Shorty after the recent MediaWiki version update of the RoB-wiki site, both the "Database installation and upgrade" and "Data repair and upgrade" where run. (Its unknown if at that point this problem was already there. Although I think it probably was already there, just not spotted yet.)

Those problem pages where also saved without making any changes. Which generally fixes most problems. But that unfortunate did nothing in this case. (Although I'm planning on doing that on all related pages again. Just in case I mist one, and to see if something changes. ... I might get lucky. ;) )

21:01, 30 August 2013
 
 
 

After reading up on MediaWiki ghost pages. I don't see any way a ghost page can be removed/modified by any normal wiki-actions. So I called-in the RoB-wiki owner/bureaucrat to look for, and deleted, the actual ghost file.

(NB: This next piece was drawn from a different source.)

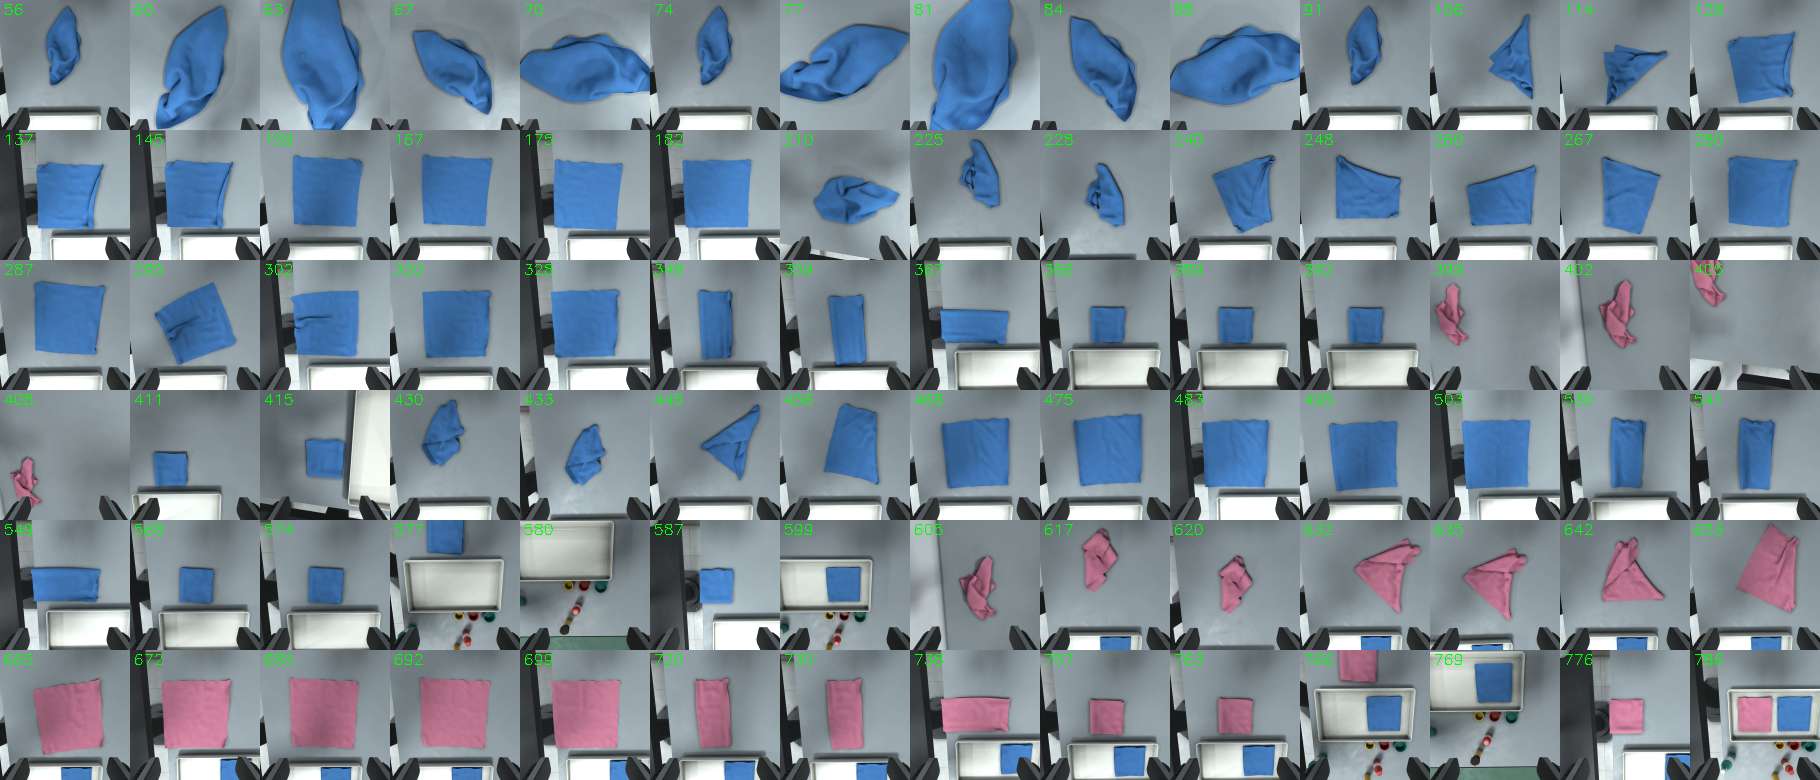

Some additional data on the ghost page. (for those interested)

The related page was original create on a other wiki site, and imported to the RoB-wiki. (On the original site there where no signs of the existing of a similar ghost page.)
Considering the ghost page was generating duplicate template output. It was not empty. Which makes sens if the ghost page was created when it was imported.
I tried to check this by modifying the (old)templates it might be using/calling. But after 6 hours that did not resulted in the expected change.
Either the wiki needed more time to auto update, the change would never show this way for ghost pages, or the ghost page was using/calling the Infobox_metaobj template (which I considered implausible).

I think that about reps it up. (unless no ghost page can be found by the RoB-wiki owner.)

Thanks so far for the additional help and information.